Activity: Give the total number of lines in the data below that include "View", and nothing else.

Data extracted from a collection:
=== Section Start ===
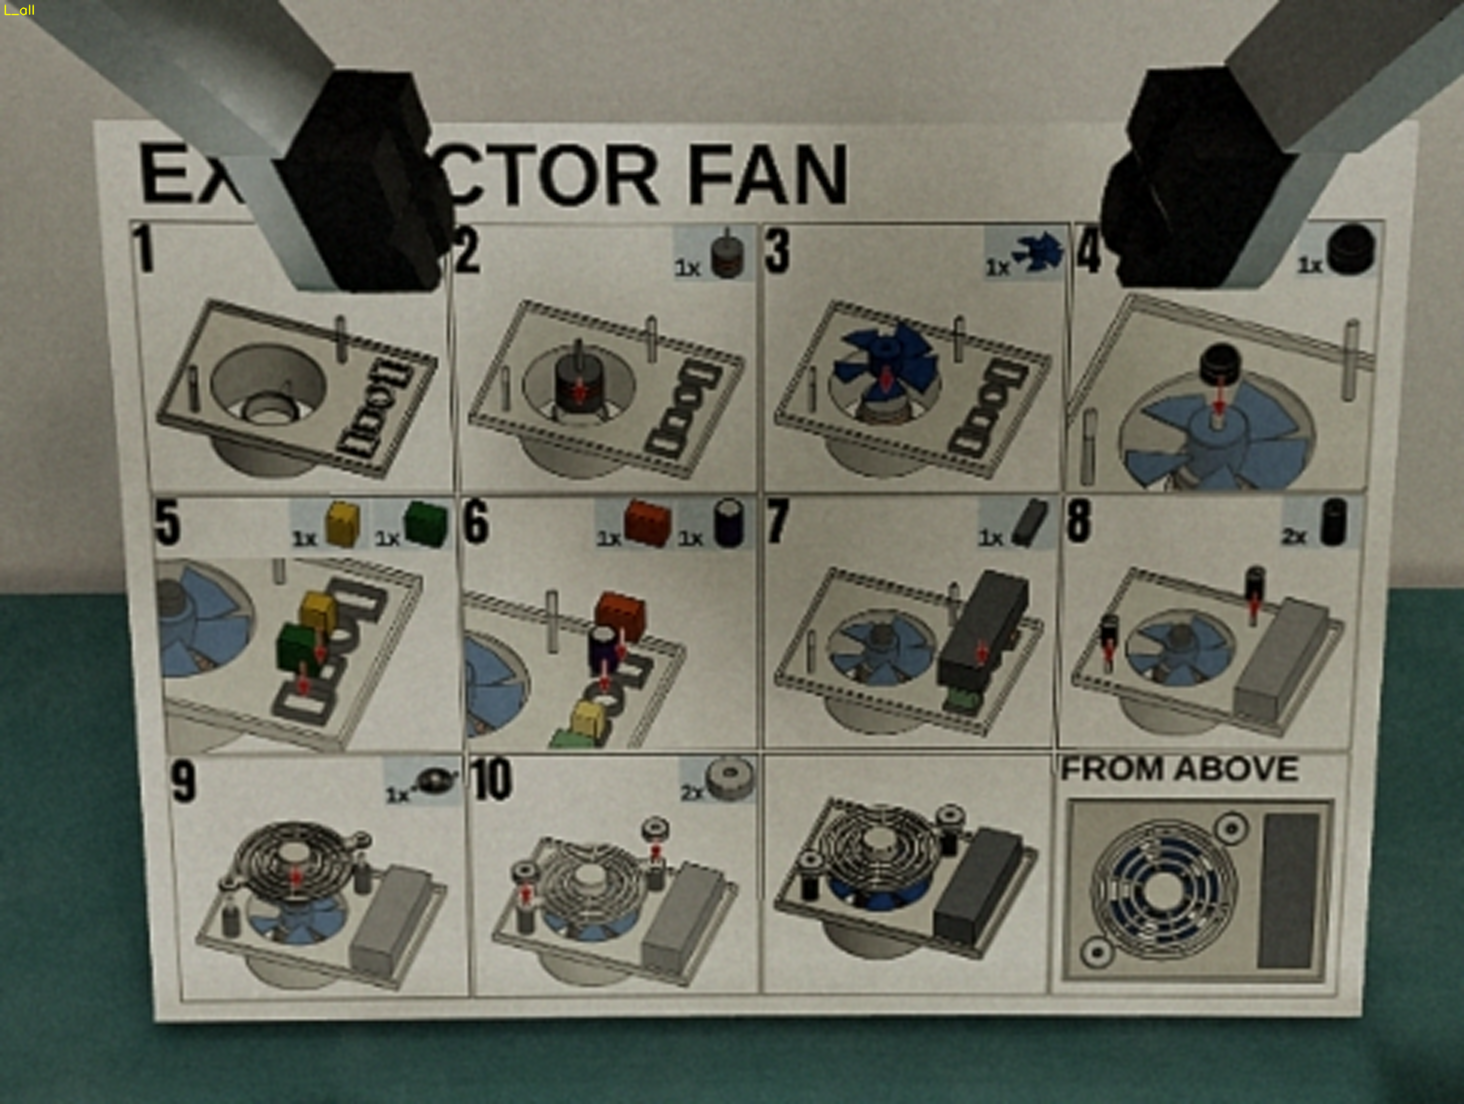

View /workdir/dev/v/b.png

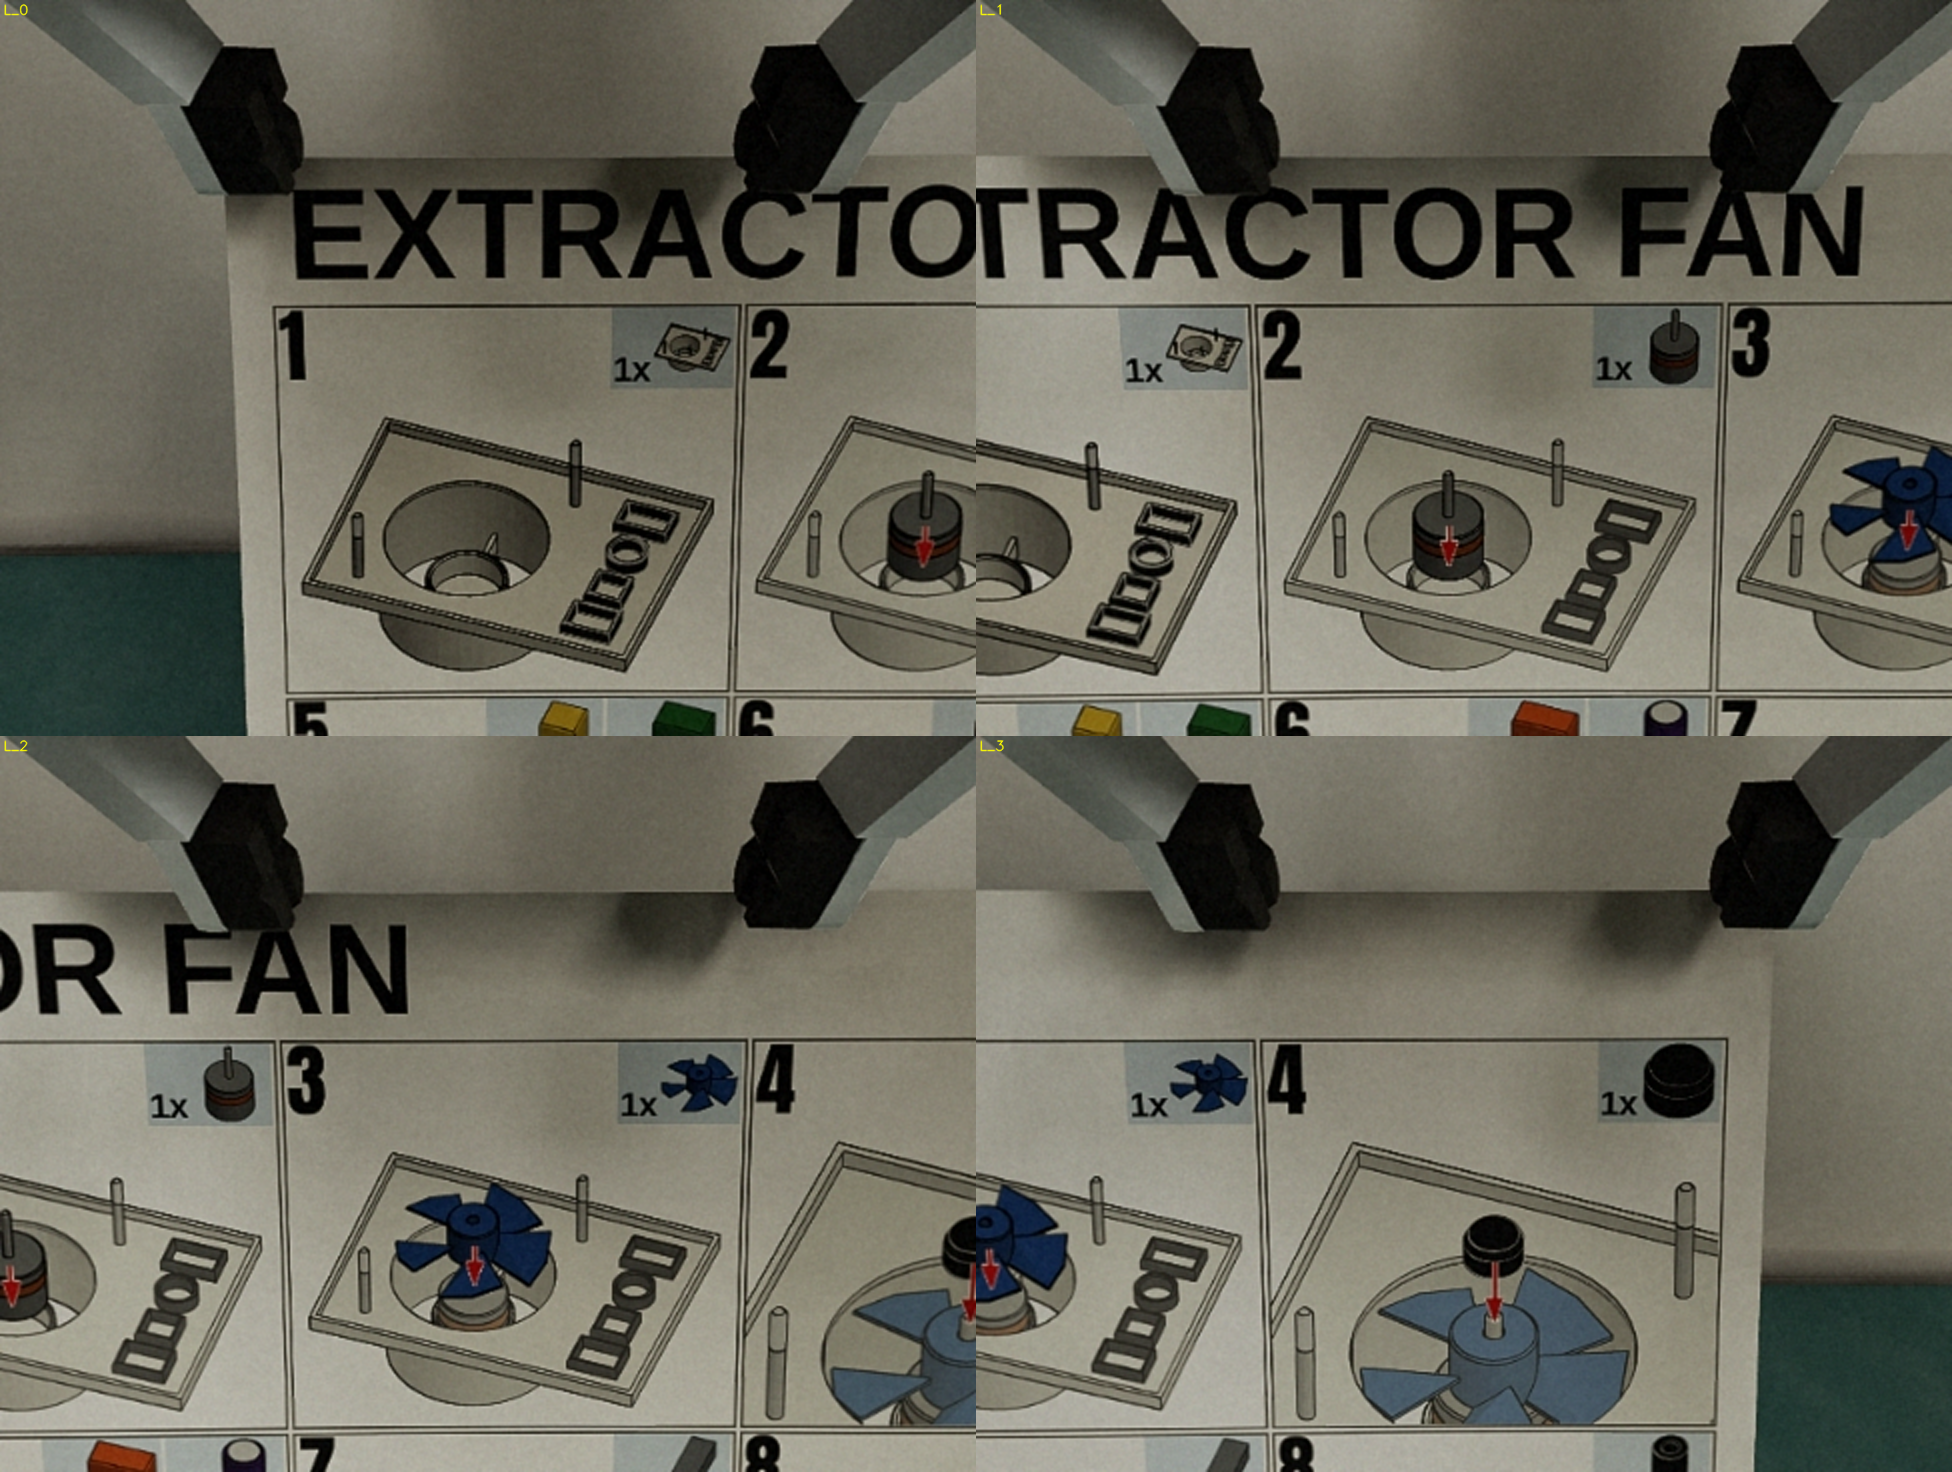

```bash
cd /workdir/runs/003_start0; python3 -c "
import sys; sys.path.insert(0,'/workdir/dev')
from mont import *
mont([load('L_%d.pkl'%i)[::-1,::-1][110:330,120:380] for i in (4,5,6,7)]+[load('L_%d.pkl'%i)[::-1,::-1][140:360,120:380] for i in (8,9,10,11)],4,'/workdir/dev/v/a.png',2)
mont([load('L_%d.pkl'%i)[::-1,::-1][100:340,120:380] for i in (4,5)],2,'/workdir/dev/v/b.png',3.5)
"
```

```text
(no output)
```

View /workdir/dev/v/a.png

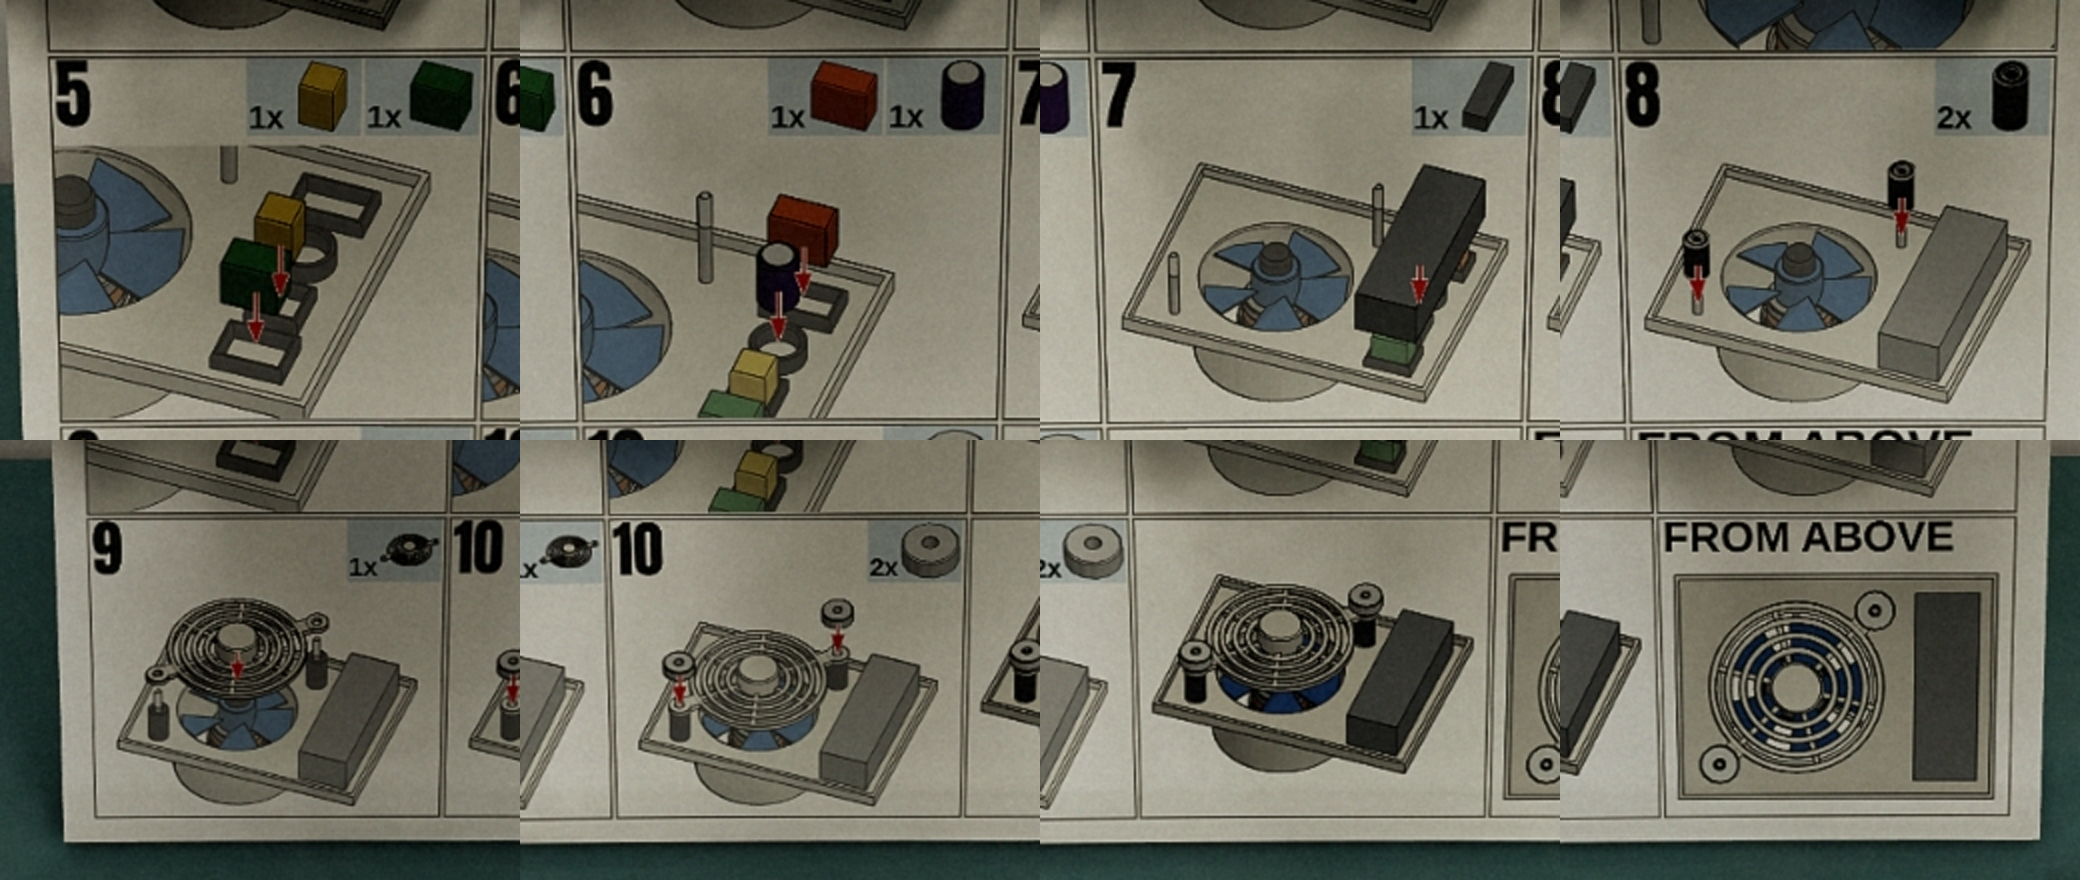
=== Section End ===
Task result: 2